Lost son – hospitality ‘’ can the spirit of hospitality – of making room for the other – be part of out identities?

The four Evangelists and their Symbols

– archetypes for a fully human spirituality

Based on the Lindisfarne Gospels portraits

An illustrated meditation followed based on pages 60 – 69 of the speaker’s book The Lindisfarne Gospels (Kevin Mayhew Ltd)

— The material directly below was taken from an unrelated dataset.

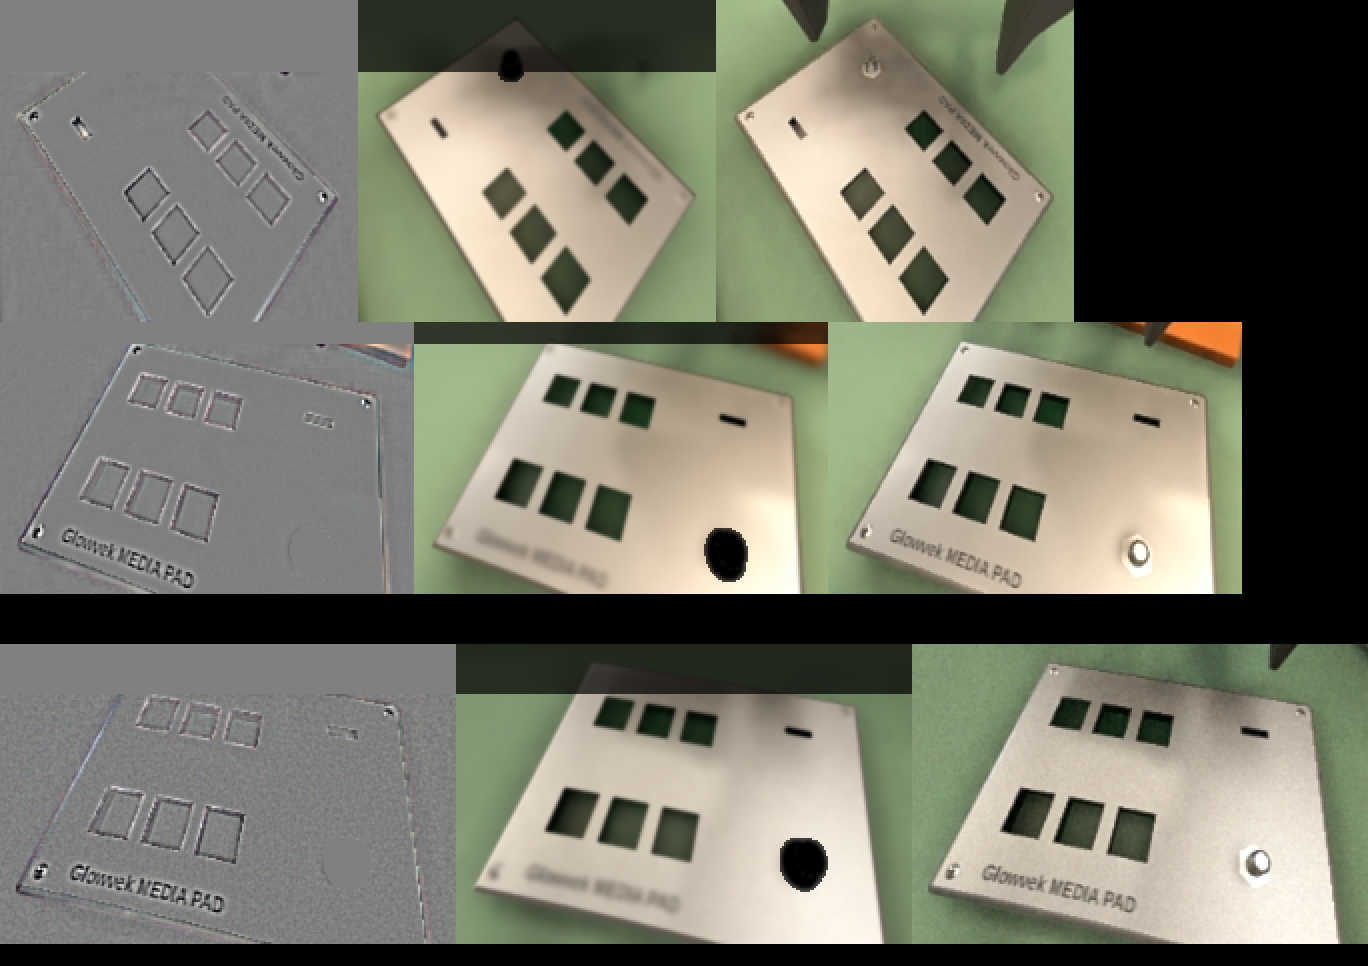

A tool used by pioneers of authentic spirituality is the four archetypes, drawn from the work of C. G. Jung. Jung, Carl G., Archetypes and the Collective Unconscious (London, 1996).Jung has observed that 'Our symbols explain the world around us, our relationships with each other and our relationship to the universe. These symbols, these essences of pure being, are the primordial qualities of the truly real.'[1]

Four archetypes that are increasingly used as a basis for meditation by Christian mentors are the Warrior, Magus (Shaper), Lover and King. Spirituality coaches such as Fr Richard Rohr relate these archetypes to aspects of Christ. Each of the four Gospel writers portrays a distinctive aspect of Christ, In art, each of these four Evangelists is represented by a symbol. The symbols are drawn from two visions: that of the Old Testament prophet Ezekiel (1: 1-14) and that of the New Testament Book of Revelation (4:7). The lion, the man, the eagle and the calf. They found their way into illustrations of the Gospels from early centuries, including the Lindisfarne Gospels.

I have found that the method known as Lectio Divina, widely used for reflecting on the text of the Gospels, may also be used to reflect on the symbols, in a similar way to people who pray with ikons.

Before the text of each Gospel in the Lindisfarne Gospels is a page which introduces us, in visual form, to its author. The Gospels are the first such book in Britain and Ireland to portray the human author. I have related each of the four portraits to one of the four archetypes. Christ lived each of the archetypes to the full. One archetype was perhaps more dominant than others in each of the four Evangelists. Reflection on each of them therefore offers us a tool whereby we may live each of the archetypes more fully ourselves..

The Warrior (Mark)

The warrior is always alert, focused and clear thinking. He accepts that he may soon die, so he lives each moment to the full. The warrior is fit for purpose: he uses all his energy and skill to maximum effect. This involves self-control and the ability to take initiative at the right moment. A warrior completes the task he is given. Every part of his being, all his energy, is expended.

The warrior in Jesus is seen in his all-out self-giving from the beginning of his life to his last breath – and beyond it. The purpose of his birth, trials, teachings, signs, death, resurrection, ascension and sending of the Holy Spirit is that three evils may be overcome by good: sin, death and the devil. This seamless victory procession is known in Latin as Christus Victor. 'He has destroyed every ruler and every authority and power' (1 Corinthians 15:24).